‘Brillo’ Ford the big-time sportsman
HIS present size would not suggest that he excelled at sport as a schoolboy.
But after leaving St Anne’s school where he served on the church band, Cornwall Anthony Ford proceeded to make a name for himself at Gaynstead High School at Swallowfield in South East St Andrew.
“Brillo” as he was called while he was on the register during the 1970s, represented the privately operated high school in cricket, emerging as captain of the team; football and table tennis.
A talented opening batsman, spin bowler and part-time wicketkeeper, Ford established himself as a worthy cricketer. However, it was his exploits in football that made him among the most popular students at school during the period, as he was a mamber of the all-conquering Albion Cup squad that dominated the high-standard football league at the time.
Coached by former national footballers Frank Brown and later Geoffrey Maxwell, Ford played right full back, centre half and midfield on a crack football team that included national players David Burgess, Ivor Lodge, Donovan “Che” Wray, Desmond Johnson, along with Anthony Richards and Dennis Stanley.
A meaty player at school, Ford was zippy on the field, often outrunning opposing players, an athletic performance that followed him in his chase of criminals at stages of his career in the Jamaica Constabulary Force.
Ford has remained a fan of sport and often attends football and cricket matches in particular. At one time he was integral to the running of Constant Spring Football Club, mainly while he was posted at the Constant Spring Police Station.

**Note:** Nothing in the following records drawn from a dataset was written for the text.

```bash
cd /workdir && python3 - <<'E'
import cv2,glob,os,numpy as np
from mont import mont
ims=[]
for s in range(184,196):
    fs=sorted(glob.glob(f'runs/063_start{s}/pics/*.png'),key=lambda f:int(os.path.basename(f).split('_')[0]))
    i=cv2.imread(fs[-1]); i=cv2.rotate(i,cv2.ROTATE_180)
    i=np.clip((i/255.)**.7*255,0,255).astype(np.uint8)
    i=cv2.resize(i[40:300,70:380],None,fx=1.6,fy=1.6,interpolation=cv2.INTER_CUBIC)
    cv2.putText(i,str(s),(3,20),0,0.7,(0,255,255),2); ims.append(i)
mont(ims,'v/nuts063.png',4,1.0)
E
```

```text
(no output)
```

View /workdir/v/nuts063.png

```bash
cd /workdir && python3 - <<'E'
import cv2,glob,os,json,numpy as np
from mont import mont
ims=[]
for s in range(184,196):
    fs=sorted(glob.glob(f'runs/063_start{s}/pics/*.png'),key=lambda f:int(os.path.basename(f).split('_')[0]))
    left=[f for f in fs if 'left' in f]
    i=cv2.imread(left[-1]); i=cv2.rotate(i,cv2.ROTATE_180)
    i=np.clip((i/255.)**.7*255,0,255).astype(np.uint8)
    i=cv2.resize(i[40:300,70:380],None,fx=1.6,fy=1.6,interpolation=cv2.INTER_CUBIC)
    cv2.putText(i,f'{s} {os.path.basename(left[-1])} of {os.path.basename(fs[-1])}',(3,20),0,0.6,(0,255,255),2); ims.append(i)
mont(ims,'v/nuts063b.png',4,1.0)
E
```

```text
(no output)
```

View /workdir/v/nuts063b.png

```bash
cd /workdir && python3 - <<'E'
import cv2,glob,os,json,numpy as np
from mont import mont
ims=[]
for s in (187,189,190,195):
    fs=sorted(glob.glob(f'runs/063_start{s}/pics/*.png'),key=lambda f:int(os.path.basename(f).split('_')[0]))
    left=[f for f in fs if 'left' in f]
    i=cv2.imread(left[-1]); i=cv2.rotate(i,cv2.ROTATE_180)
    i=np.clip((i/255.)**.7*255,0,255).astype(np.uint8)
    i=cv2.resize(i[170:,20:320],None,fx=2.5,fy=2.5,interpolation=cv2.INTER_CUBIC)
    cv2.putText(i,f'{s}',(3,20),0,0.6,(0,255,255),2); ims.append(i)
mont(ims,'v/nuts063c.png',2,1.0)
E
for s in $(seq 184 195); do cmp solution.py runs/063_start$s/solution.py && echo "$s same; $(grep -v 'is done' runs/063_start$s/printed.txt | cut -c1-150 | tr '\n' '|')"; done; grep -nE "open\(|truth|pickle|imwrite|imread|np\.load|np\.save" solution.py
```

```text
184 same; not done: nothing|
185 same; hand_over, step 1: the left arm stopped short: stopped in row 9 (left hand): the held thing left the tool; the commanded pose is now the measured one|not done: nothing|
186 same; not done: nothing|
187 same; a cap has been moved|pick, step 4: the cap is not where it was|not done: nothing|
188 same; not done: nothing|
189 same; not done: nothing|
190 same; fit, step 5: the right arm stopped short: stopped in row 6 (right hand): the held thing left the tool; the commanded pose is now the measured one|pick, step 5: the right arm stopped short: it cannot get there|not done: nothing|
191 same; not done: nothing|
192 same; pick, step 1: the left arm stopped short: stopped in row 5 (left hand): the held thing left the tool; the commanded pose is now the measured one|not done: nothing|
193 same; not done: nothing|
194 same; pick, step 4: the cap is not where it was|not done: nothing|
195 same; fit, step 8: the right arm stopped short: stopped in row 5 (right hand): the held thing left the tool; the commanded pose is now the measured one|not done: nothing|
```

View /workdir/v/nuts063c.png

He blames a lack of community organised sport as a reason for many youths turning to crime.
“The youth nowadays don’t grow in any sport, they don’t fly kites, they don’t play cricket… that’s why you can’t have no good sportsmen coming out of the country. Those days you had Allan ‘Skill’ Cole, Richard Austin, Jeffrey Dujon, Jeffrey Mordecai, Peter ‘Dove’ Marston and Herbert ‘Dago’ Gordon, so people had more interest in the clubs. Nowadays, youth don’t even fly kite or spin gig (top) anymore,” he lamented.
He added that the stigma associated with being a resident of an innercity community is also a problem.
“The youth who come from the ghetto get a hard time. People don’t believe in them, they just believe that it’s just pure cruff come from the ghetto. I went to school with so many youth who were born and raised in the ghetto who are now doctors, lawyers and other professionals. Everybody making their little mark and making their contribution, but people do not give ghetto youth any ratings, that a idiot thing,” Ford asserted.